No mercado de ações, o movimento foi igualmente intenso. O Ibovespa, principal índice da B3, avançou 1,79% e fechou aos 181.919 pontos, estabelecendo um novo recorde histórico. O desempenho reflete uma combinação de fatores externos e domésticos que ampliaram o apetite por risco e favoreceram ativos de países emergentes, como o Brasil.

No cenário internacional, investidores vêm promovendo uma migração de recursos de mercados desenvolvidos, especialmente dos Estados Unidos, para economias emergentes. O movimento ganhou força após recuos recentes do ex-presidente Donald Trump em discursos sobre a Groenlândia e na retórica relacionada à imposição de tarifas comerciais à União Europeia, o que reduziu tensões no comércio global e estimulou a busca por mercados com maior potencial de retorno.

Internamente, a divulgação de que a prévia da inflação oficial desacelerou em janeiro contribuiu para reforçar o clima positivo. O IPCA-15 mais fraco alimentou a percepção de que o processo de desinflação segue em curso e abriu espaço para expectativas de flexibilização da política monetária nos próximos meses.
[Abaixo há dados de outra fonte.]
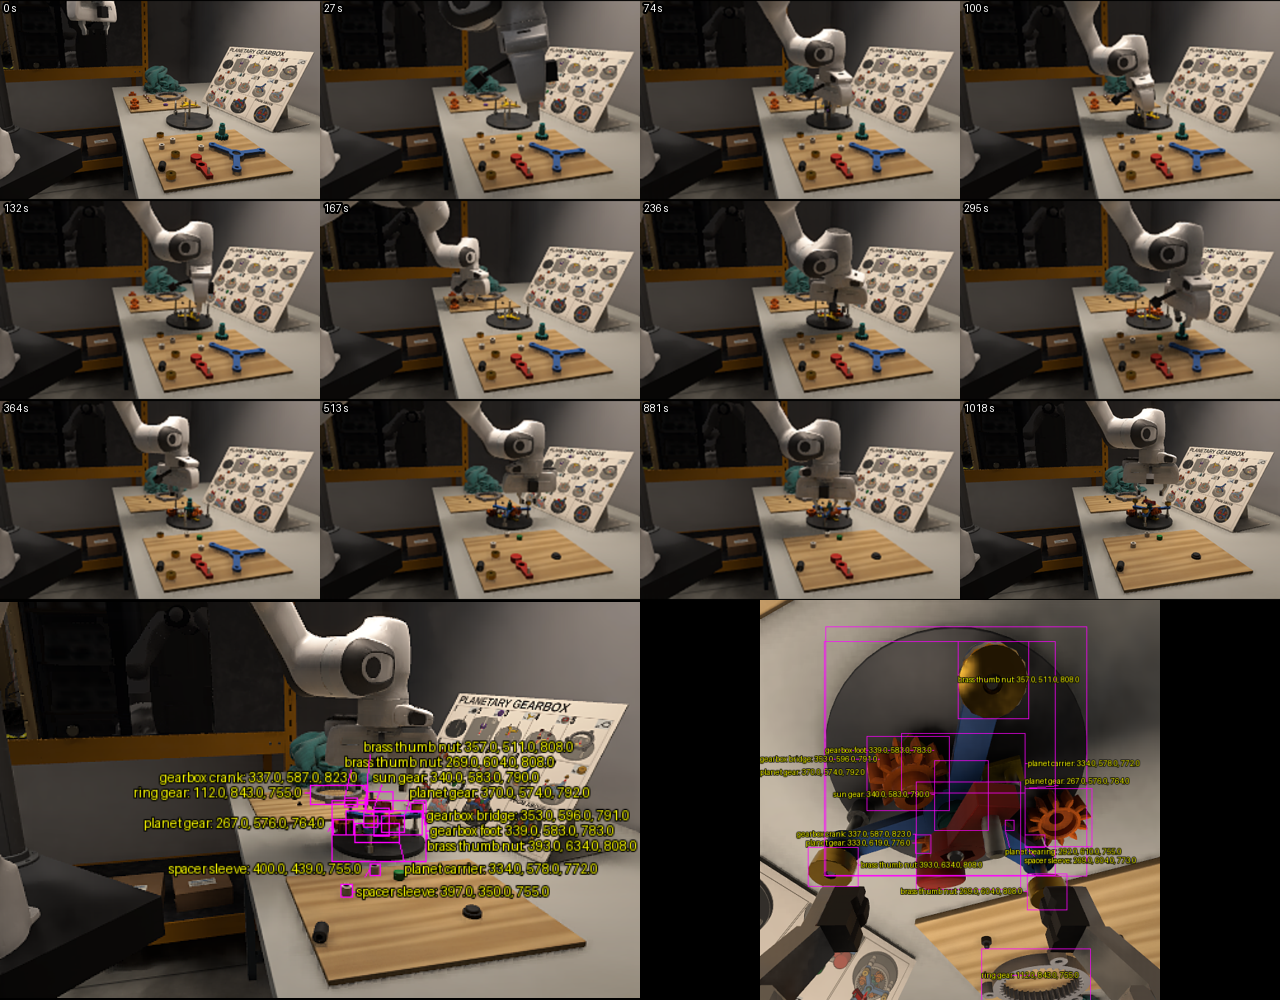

A maior parte dos agentes financeiros continua projetando que o início do ciclo de cortes na taxa básica de juros ocorrerá apenas na reunião de março do Comitê de Política Monetária (Copom). Ainda assim, cresceu ao longo do dia a aposta de que o Banco Central possa iniciar a redução da Selic já na reunião desta quarta-feira (28). Esse movimento se refletiu na queda das taxas de juros negociadas no mercado futuro.

O comportamento dos juros futuros indica que os investidores passaram a precificar um cenário de política monetária menos restritiva, o que tende a beneficiar tanto o mercado acionário quanto o câmbio, ao reduzir o custo de capital e tornar ativos brasileiros mais atraentes para o investidor estrangeiro.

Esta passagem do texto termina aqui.